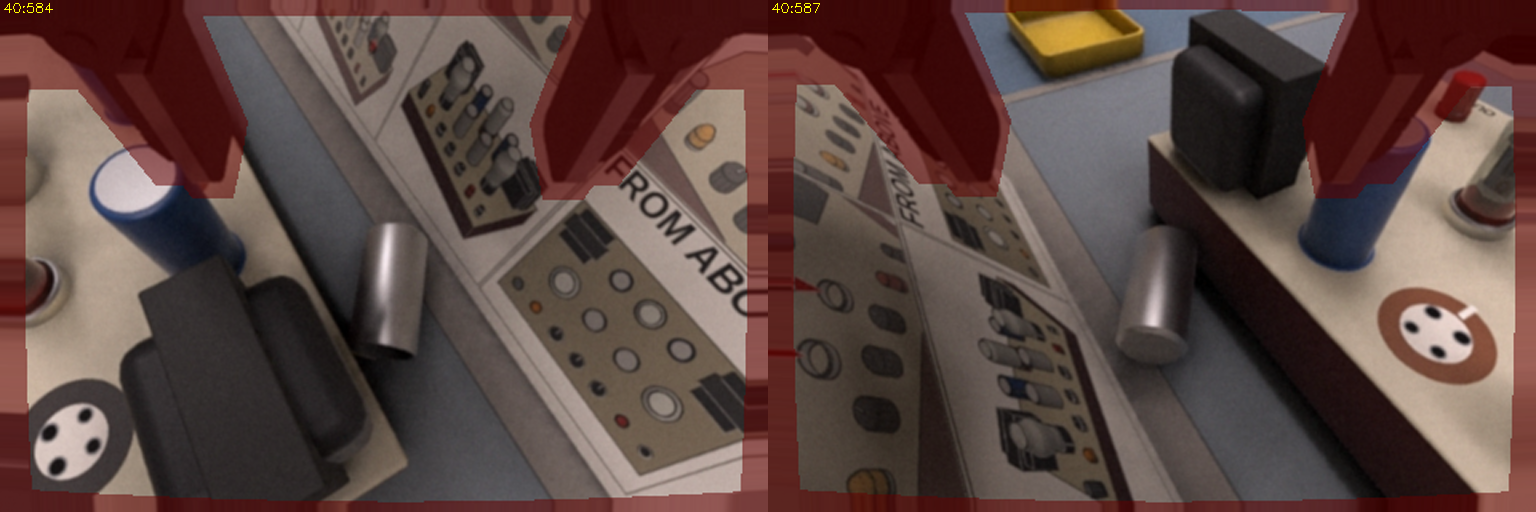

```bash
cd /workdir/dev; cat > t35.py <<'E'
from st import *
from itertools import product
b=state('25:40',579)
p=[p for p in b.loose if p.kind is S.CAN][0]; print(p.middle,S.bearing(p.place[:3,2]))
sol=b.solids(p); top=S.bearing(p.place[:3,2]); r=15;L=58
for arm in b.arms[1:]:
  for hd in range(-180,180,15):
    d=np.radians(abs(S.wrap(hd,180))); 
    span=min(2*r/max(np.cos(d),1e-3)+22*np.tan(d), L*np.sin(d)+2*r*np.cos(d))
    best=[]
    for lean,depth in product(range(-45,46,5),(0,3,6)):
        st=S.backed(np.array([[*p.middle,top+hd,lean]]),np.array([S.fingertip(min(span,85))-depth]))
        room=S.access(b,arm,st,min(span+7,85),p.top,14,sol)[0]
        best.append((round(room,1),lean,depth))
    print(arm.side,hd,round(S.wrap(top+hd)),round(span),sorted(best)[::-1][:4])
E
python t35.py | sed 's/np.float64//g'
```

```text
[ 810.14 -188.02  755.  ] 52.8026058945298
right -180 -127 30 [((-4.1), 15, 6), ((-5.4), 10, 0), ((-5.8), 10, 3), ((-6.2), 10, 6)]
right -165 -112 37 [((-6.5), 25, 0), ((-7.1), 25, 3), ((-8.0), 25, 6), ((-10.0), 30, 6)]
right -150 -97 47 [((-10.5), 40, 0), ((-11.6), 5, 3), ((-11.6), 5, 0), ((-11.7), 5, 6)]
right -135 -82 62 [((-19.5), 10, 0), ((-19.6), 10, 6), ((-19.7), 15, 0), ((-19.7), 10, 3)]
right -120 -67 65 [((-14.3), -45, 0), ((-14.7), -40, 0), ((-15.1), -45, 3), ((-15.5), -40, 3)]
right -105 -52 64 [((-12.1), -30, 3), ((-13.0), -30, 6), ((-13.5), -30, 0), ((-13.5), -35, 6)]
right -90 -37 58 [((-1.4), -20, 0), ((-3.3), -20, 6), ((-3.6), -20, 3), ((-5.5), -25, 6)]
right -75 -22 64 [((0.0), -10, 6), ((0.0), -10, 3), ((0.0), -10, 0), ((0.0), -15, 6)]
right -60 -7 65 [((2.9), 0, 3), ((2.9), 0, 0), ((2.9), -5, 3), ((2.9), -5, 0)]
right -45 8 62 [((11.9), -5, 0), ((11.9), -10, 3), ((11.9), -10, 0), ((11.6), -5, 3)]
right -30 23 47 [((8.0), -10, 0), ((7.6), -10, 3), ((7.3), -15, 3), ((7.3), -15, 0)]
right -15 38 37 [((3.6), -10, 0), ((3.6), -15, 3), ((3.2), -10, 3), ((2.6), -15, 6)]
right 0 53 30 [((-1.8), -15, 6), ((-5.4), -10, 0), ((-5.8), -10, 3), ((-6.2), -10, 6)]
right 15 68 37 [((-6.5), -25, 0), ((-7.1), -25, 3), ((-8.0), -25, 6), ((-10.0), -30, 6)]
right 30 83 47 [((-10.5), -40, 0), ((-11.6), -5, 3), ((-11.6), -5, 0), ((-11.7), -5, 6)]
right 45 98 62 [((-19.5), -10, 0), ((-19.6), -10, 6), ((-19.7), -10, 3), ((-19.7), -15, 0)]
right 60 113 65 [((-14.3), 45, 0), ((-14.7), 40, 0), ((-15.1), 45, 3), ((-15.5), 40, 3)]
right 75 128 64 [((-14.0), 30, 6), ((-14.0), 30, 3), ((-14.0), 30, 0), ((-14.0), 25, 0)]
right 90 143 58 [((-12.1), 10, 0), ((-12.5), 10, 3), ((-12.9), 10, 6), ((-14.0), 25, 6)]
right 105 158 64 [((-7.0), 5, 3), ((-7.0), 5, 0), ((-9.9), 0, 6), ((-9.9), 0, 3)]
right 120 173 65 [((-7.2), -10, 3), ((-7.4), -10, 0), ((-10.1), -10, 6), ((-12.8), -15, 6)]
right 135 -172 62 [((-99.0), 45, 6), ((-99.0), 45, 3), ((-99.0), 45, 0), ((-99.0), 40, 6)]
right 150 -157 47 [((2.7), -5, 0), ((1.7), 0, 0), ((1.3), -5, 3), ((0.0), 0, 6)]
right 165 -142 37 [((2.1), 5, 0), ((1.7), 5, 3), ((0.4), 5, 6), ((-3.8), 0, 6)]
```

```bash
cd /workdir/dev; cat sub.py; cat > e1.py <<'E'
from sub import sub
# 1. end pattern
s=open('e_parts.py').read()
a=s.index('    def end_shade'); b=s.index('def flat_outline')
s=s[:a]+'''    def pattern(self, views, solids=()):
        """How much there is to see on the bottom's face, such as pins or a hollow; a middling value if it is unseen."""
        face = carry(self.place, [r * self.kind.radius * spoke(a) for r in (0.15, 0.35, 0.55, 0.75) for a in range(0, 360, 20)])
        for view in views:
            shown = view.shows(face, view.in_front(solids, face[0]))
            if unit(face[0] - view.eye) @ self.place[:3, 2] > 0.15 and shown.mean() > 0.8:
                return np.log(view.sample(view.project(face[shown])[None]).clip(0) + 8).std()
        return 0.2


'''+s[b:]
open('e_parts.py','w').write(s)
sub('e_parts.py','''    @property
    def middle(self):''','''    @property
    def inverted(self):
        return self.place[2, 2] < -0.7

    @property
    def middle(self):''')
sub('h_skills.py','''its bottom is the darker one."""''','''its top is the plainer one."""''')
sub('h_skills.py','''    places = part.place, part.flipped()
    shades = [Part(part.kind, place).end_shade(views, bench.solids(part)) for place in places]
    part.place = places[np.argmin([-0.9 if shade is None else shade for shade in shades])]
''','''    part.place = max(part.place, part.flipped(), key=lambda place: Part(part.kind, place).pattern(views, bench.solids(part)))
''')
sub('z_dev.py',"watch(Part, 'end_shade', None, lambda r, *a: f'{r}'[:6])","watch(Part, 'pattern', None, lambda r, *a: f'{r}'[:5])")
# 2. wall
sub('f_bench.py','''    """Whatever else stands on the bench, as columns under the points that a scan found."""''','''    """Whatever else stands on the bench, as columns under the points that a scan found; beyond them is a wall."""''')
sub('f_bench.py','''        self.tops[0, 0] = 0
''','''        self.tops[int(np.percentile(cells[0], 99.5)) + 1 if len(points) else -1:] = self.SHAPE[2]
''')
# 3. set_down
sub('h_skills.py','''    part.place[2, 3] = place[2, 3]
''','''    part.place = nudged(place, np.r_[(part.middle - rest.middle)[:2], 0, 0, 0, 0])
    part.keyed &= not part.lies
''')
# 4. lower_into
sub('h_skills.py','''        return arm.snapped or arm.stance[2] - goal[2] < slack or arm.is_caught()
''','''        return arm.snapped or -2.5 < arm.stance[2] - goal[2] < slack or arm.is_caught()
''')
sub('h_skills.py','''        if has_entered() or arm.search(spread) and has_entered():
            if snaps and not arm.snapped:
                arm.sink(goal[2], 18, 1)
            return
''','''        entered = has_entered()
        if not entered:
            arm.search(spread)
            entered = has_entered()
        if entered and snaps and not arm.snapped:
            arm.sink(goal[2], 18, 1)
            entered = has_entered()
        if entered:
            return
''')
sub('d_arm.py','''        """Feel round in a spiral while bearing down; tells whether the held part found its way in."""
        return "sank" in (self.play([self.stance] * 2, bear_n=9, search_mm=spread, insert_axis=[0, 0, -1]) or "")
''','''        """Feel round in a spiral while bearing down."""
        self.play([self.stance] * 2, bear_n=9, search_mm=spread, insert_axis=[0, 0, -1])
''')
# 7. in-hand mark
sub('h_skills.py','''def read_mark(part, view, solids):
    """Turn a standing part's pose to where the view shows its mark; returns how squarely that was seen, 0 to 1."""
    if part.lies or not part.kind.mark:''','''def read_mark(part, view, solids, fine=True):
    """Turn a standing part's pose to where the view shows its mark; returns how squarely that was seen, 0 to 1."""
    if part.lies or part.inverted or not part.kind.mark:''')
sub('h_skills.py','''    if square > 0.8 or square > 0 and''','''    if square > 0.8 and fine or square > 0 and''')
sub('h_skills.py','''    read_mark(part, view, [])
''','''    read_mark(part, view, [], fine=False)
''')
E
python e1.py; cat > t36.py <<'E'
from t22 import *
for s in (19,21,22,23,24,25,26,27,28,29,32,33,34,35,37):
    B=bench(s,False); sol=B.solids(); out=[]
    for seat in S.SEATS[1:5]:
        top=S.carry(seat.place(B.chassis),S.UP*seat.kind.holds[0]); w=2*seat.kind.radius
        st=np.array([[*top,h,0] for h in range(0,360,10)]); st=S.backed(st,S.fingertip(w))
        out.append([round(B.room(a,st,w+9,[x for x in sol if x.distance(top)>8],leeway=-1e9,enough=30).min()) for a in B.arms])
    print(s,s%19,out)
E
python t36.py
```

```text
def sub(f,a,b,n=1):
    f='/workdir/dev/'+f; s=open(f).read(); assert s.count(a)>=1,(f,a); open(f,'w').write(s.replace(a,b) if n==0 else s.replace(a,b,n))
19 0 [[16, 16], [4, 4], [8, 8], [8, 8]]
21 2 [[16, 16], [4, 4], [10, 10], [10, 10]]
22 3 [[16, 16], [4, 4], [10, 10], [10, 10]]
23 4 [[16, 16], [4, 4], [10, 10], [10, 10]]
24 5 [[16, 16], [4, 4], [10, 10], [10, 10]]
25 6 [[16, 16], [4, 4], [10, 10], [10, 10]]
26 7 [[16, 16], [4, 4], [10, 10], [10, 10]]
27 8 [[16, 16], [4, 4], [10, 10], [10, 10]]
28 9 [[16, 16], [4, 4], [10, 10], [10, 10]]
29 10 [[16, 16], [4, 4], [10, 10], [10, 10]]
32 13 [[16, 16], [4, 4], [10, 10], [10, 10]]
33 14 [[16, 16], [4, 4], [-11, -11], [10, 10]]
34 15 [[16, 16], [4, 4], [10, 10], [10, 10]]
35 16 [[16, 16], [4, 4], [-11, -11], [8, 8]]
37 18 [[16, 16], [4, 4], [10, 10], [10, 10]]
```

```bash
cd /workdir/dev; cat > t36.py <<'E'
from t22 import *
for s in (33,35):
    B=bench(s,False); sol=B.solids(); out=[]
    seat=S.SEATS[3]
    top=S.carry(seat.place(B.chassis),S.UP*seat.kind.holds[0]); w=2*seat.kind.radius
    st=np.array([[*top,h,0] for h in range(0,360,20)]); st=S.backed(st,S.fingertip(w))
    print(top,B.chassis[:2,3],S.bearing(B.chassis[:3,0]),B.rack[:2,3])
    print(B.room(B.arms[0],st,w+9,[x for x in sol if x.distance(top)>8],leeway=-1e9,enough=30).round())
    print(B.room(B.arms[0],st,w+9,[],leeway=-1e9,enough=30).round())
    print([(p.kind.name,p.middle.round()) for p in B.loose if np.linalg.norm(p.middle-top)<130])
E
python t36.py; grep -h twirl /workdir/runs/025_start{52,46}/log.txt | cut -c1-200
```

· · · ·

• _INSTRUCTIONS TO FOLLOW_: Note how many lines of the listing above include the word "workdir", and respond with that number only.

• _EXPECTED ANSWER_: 5